Quando muito, com boa vontade, pode ser nominada de Reforma Eleitoral, nunca Reforma Política.
 
A segunda pressupõe um amplo debate da socidade, a discussão acerca do Sistema de Governo, forma do Estado, revisão do pacto federativo.
 
Nesse ponto (e só nesse ponto) sou obrigado a concordar com muitos parlamentares.
 
Cunha quer jogar para a torcida e, para isso, coloca um arremedo de reforma, parado no Congresso há anos.
 
E razão deve haver para ter ficado parado por muito tempo. Certamente, um dos motivos é o fato do projeto ser muito ruim. Demonstração disso foi a necessidade de Eduardo Cunha retirá-lo da CCJ e dar a relatoria do Projeto para Rodrigo Maia (DEM-RJ).
 
Não acho, contudo, que haja razão para levar o tema ao Supremo Tribunal Federal. Descabido. Seria uma ingerência de um Poder sobre o outro e somente havendo um Lewandovski neste segundo é possível imaginar uma situação sui generis dessas.
 
Aumentar mandatos, diminuir mandatos, eleições somente de 5 em 5 anos. Meu Deus!
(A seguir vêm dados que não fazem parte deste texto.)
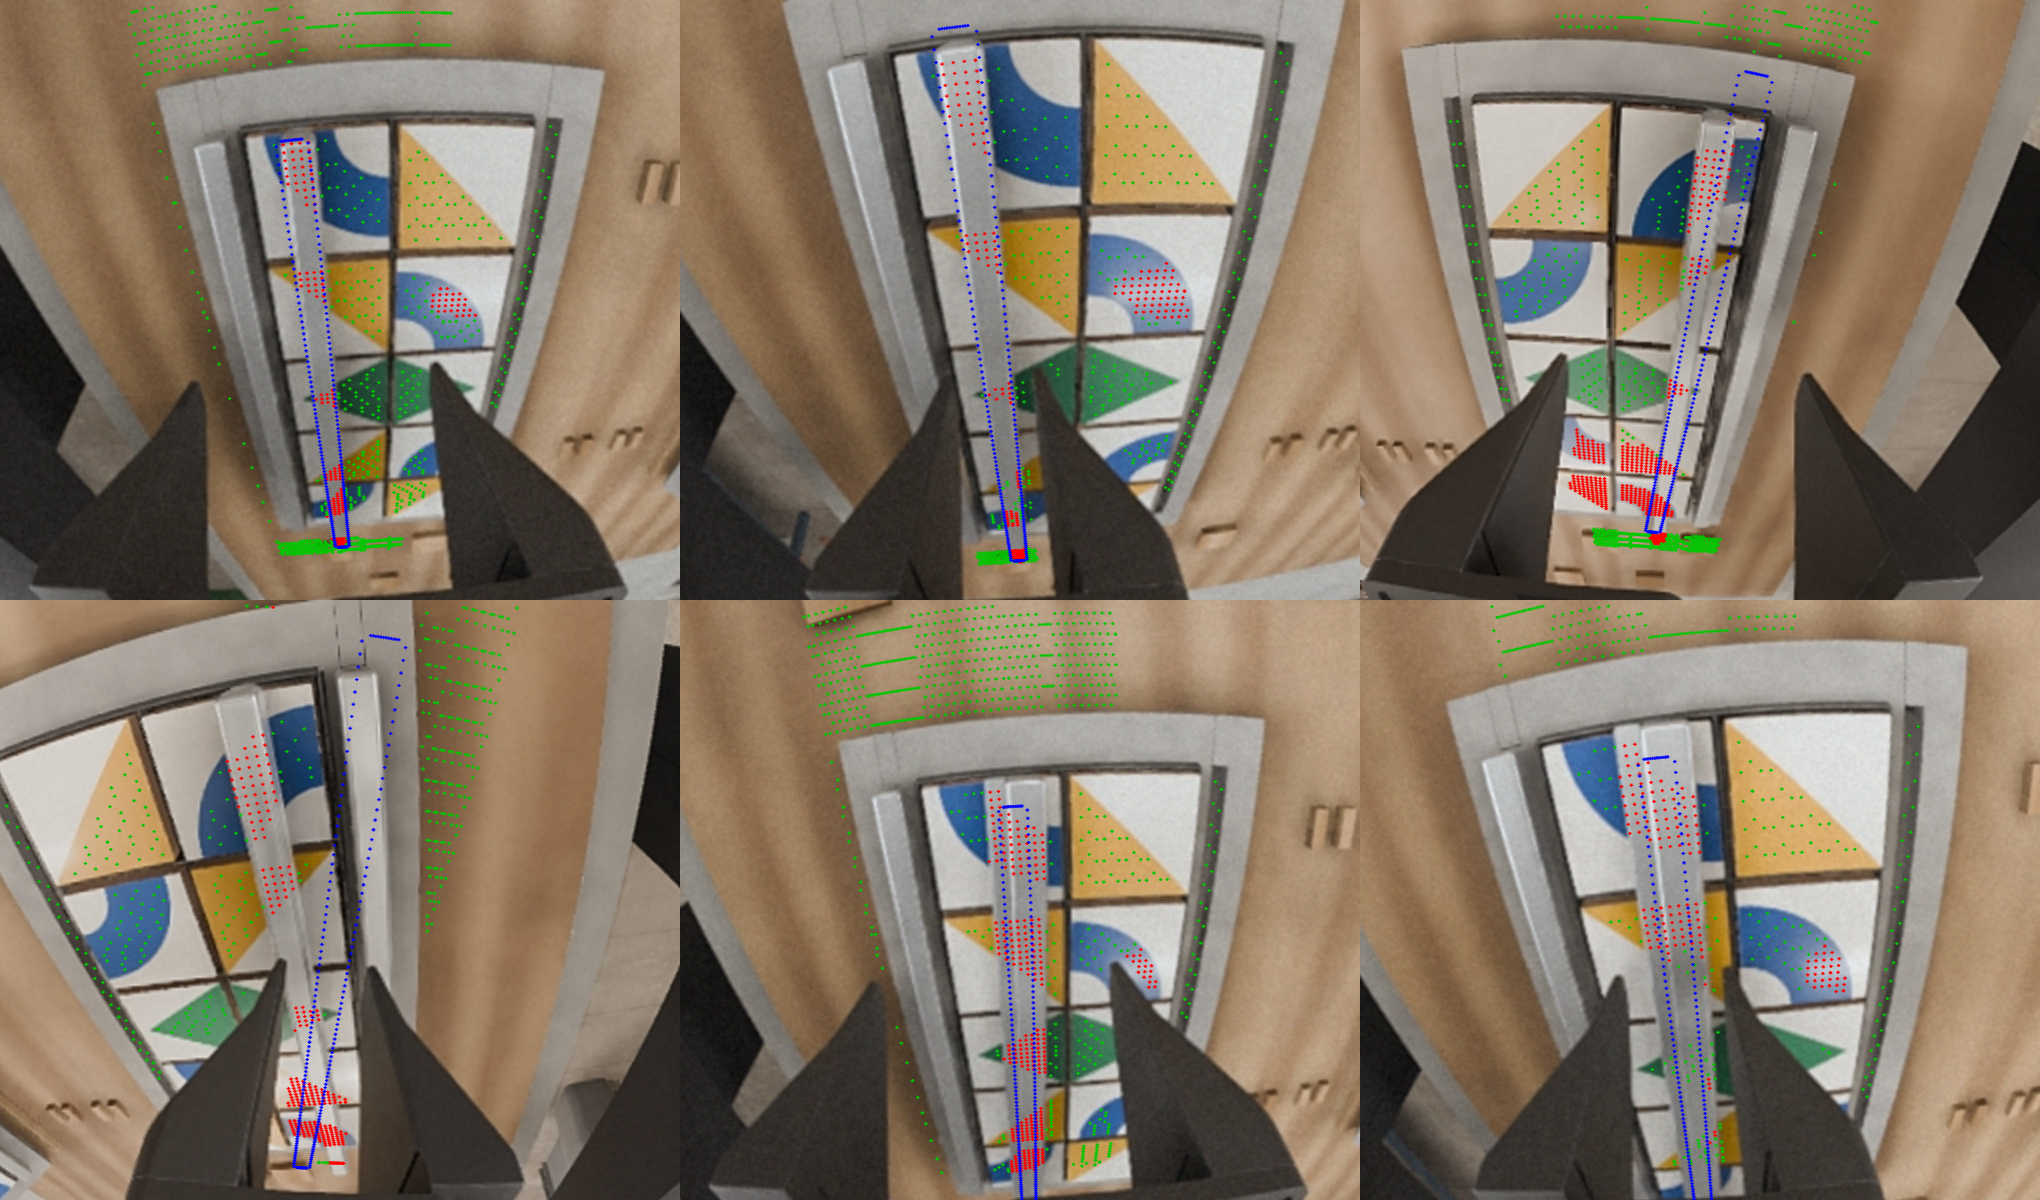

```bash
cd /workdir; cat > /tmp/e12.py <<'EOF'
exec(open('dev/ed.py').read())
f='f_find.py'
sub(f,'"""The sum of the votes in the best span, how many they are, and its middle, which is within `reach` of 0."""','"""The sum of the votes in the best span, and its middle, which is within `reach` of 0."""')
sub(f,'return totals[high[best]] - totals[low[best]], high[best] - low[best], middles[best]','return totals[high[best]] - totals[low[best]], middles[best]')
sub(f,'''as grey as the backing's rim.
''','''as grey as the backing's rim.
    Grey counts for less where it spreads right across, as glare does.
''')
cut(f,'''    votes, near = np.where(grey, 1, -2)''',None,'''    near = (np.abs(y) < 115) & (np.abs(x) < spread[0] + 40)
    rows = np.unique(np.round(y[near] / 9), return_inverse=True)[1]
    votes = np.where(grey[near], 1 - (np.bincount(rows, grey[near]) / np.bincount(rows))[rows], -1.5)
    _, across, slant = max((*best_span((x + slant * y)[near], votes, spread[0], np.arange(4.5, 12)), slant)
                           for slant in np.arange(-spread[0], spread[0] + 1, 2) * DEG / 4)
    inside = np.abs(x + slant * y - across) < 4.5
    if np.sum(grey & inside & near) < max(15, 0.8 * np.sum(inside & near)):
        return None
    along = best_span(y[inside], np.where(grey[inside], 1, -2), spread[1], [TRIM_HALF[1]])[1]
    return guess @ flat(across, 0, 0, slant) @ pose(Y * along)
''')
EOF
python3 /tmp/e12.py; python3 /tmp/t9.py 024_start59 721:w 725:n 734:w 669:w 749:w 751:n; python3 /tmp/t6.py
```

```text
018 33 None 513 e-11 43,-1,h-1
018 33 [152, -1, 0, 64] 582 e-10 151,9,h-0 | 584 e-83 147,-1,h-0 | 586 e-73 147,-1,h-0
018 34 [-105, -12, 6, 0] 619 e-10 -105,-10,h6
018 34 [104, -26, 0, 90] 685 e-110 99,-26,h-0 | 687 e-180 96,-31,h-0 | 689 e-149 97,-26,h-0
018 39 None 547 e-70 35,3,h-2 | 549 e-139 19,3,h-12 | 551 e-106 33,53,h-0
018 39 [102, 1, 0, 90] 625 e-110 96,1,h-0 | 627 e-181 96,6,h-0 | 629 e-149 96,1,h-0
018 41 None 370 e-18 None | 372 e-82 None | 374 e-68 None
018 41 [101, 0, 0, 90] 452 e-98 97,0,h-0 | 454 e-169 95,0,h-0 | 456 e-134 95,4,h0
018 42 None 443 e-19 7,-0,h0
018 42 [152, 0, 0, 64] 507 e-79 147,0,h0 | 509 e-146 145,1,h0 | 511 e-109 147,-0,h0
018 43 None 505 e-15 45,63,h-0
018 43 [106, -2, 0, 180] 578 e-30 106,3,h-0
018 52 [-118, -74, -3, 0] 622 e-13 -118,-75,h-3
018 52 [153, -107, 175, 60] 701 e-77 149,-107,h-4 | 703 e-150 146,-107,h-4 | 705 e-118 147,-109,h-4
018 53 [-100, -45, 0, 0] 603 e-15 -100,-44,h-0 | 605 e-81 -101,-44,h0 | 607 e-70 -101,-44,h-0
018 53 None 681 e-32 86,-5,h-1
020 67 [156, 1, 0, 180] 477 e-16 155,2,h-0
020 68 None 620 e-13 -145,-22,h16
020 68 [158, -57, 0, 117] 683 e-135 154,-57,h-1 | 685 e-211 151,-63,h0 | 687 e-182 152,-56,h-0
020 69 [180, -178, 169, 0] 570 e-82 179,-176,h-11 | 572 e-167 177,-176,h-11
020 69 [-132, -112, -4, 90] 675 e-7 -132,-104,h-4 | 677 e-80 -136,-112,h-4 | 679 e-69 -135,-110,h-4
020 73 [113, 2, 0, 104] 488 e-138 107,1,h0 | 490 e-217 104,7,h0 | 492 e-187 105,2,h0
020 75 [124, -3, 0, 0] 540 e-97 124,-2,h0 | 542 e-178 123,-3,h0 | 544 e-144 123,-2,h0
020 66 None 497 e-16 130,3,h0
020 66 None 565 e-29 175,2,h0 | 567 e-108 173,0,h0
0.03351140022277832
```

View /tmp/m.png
Que lambança Cunha.
 
Em uma democracia tão embrionária como a nossa, sem sombra de dúvidas, há necessidade de irmos às urnas de 2 em 2 anos, sim! Só desta forma é capaz do povo brasileiro aprender a exercer seu direito de votar e fazê-lo bem feito um dia.
 
Portanto, não se deixe enganar! O que estão discutindo no Parlamento Brasileiro é uma simples reforma eleitoral (simplória, ouso a dizer), nada além disto. Se outra coisa fosse, certamente, parlamentares como Cunha correriam sérios riscos em suas próximas tentativas de retornar ao Planalto Central o que, tenho convicção, não interessa a nenhum dos 513 Deputados e 81 Senadores.